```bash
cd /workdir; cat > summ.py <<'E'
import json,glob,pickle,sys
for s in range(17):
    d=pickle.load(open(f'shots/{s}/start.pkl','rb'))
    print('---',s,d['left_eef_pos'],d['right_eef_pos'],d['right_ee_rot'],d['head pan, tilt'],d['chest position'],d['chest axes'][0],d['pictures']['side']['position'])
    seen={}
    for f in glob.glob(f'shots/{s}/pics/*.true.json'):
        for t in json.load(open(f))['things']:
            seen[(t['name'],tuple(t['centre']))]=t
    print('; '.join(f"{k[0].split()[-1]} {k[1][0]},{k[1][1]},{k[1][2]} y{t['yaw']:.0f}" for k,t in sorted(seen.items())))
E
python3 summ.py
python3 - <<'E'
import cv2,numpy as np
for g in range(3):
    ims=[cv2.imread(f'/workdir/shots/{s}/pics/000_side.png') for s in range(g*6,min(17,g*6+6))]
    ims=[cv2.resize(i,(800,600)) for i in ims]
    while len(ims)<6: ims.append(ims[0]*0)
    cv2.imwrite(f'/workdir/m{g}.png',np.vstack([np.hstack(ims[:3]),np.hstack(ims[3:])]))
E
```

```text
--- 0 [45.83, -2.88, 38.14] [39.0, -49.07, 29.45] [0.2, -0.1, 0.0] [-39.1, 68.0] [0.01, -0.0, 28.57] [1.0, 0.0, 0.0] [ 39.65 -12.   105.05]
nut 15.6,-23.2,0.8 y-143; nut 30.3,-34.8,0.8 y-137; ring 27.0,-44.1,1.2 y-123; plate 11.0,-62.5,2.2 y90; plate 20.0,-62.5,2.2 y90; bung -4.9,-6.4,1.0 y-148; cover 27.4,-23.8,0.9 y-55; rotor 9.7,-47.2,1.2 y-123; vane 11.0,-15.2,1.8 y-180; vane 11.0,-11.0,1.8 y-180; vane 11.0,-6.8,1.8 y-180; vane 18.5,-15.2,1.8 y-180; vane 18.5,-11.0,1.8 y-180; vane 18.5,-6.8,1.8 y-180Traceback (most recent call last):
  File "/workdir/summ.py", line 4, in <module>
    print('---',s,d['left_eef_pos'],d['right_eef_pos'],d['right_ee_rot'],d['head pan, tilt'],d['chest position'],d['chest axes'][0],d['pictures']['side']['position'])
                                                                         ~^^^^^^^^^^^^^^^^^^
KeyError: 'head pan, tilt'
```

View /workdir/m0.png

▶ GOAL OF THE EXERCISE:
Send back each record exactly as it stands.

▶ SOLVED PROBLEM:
```bash
cd /workdir; cat > summ.py <<'E'
import json,glob,pickle,sys
for s in range(17):
    d=pickle.load(open(f'shots/{s}/start.pkl','rb'))
    print('---',s,d['left_eef_pos'],d['right_eef_pos'],d['right_ee_rot'],d['head pan, tilt'],d['chest position'],d['chest axes'][0],d['pictures']['side']['position'])
    seen={}
    for f in glob.glob(f'shots/{s}/pics/*.true.json'):
        for t in json.load(open(f))['things']:
            seen[(t['name'],tuple(t['centre']))]=t
    print('; '.join(f"{k[0].split()[-1]} {k[1][0]},{k[1][1]},{k[1][2]} y{t['yaw']:.0f}" for k,t in sorted(seen.items())))
E
python3 summ.py
python3 - <<'E'
import cv2,numpy as np
for g in range(3):
    ims=[cv2.imread(f'/workdir/shots/{s}/pics/000_side.png') for s in range(g*6,min(17,g*6+6))]
    ims=[cv2.resize(i,(800,600)) for i in ims]
    while len(ims)<6: ims.append(ims[0]*0)
    cv2.imwrite(f'/workdir/m{g}.png',np.vstack([np.hstack(ims[:3]),np.hstack(ims[3:])]))
E
```

```text
--- 0 [45.83, -2.88, 38.14] [39.0, -49.07, 29.45] [0.2, -0.1, 0.0] [-39.1, 68.0] [0.01, -0.0, 28.57] [1.0, 0.0, 0.0] [ 39.65 -12.   105.05]
nut 15.6,-23.2,0.8 y-143; nut 30.3,-34.8,0.8 y-137; ring 27.0,-44.1,1.2 y-123; plate 11.0,-62.5,2.2 y90; plate 20.0,-62.5,2.2 y90; bung -4.9,-6.4,1.0 y-148; cover 27.4,-23.8,0.9 y-55; rotor 9.7,-47.2,1.2 y-123; vane 11.0,-15.2,1.8 y-180; vane 11.0,-11.0,1.8 y-180; vane 11.0,-6.8,1.8 y-180; vane 18.5,-15.2,1.8 y-180; vane 18.5,-11.0,1.8 y-180; vane 18.5,-6.8,1.8 y-180Traceback (most recent call last):
  File "/workdir/summ.py", line 4, in <module>
    print('---',s,d['left_eef_pos'],d['right_eef_pos'],d['right_ee_rot'],d['head pan, tilt'],d['chest position'],d['chest axes'][0],d['pictures']['side']['position'])
                                                                         ~^^^^^^^^^^^^^^^^^^
KeyError: 'head pan, tilt'
```

View /workdir/m0.png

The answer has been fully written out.